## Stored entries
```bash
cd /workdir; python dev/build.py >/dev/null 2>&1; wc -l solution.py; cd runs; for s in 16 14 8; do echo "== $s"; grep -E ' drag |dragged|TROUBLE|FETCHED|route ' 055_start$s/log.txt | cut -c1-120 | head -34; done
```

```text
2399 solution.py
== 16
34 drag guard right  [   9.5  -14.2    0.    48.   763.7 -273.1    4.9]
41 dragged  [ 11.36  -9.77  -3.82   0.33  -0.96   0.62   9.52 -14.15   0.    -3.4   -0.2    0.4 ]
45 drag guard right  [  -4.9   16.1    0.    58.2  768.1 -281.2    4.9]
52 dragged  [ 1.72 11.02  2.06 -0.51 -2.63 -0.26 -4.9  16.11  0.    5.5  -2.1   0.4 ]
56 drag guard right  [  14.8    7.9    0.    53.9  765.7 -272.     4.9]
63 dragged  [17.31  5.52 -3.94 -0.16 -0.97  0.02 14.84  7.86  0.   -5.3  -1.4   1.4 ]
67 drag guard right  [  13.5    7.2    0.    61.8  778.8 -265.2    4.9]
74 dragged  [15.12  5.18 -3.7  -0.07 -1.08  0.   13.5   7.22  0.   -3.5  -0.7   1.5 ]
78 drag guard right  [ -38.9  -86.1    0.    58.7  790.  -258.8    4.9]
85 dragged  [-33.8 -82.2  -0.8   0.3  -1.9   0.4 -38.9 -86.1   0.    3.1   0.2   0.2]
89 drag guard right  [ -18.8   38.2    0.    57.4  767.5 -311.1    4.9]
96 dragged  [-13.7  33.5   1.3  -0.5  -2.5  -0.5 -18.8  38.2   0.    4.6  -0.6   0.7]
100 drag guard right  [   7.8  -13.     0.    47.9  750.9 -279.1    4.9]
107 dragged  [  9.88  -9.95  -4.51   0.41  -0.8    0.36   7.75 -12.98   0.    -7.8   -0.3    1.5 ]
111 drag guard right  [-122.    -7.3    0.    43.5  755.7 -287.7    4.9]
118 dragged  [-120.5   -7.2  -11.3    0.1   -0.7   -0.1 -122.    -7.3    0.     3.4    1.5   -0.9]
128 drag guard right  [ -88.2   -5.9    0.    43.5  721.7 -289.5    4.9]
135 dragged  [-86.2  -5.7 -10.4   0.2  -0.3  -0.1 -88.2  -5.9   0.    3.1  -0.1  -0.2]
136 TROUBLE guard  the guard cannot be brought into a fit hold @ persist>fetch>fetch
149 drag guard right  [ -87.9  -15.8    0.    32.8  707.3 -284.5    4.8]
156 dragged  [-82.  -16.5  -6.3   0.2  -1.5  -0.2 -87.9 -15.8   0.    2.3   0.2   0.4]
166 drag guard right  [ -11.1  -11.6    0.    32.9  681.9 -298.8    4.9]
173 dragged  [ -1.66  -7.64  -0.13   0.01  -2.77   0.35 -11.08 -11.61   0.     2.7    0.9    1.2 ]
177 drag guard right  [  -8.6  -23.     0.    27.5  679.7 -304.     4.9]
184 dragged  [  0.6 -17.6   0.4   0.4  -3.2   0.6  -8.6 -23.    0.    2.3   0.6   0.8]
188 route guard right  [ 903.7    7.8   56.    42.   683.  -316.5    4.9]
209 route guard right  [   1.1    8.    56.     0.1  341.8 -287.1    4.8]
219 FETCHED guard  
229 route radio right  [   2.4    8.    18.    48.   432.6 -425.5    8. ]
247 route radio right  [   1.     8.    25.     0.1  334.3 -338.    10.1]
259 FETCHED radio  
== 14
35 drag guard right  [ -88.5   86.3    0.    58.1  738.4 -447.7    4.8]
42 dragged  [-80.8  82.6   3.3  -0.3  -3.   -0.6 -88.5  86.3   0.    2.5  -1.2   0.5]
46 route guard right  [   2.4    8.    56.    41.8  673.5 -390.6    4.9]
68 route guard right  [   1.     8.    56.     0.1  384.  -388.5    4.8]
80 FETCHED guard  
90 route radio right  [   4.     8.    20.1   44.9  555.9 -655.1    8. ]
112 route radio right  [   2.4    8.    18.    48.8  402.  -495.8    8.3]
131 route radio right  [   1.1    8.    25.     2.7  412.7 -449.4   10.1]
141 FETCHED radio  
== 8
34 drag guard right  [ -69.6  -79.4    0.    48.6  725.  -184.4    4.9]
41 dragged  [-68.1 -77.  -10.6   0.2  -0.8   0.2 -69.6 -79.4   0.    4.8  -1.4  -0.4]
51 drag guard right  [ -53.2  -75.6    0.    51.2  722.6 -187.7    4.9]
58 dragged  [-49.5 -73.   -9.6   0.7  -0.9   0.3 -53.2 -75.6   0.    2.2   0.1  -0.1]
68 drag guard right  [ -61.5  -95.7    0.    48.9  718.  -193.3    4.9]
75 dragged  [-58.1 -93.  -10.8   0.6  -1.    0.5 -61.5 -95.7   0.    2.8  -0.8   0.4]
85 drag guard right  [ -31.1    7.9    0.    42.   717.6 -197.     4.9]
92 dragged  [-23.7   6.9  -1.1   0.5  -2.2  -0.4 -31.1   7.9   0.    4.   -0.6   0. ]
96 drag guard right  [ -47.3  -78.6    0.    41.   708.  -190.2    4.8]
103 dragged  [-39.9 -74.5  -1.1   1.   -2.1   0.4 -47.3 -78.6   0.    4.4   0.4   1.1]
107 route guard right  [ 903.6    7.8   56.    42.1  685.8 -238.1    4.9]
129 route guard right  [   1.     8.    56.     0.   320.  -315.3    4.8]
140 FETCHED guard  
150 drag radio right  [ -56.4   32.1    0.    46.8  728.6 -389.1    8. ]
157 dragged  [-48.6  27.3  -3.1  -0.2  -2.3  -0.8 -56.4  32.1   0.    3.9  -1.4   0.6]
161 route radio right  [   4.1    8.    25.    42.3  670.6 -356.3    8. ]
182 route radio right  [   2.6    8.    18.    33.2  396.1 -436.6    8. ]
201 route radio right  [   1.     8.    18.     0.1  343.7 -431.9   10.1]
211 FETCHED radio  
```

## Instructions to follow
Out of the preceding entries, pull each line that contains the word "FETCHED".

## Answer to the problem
cd /workdir; python dev/build.py >/dev/null 2>&1; wc -l solution.py; cd runs; for s in 16 14 8; do echo "== $s"; grep -E ' drag |dragged|TROUBLE|FETCHED|route ' 055_start$s/log.txt | cut -c1-120 | head -34; done
219 FETCHED guard  
259 FETCHED radio  
80 FETCHED guard  
141 FETCHED radio  
140 FETCHED guard  
211 FETCHED radio  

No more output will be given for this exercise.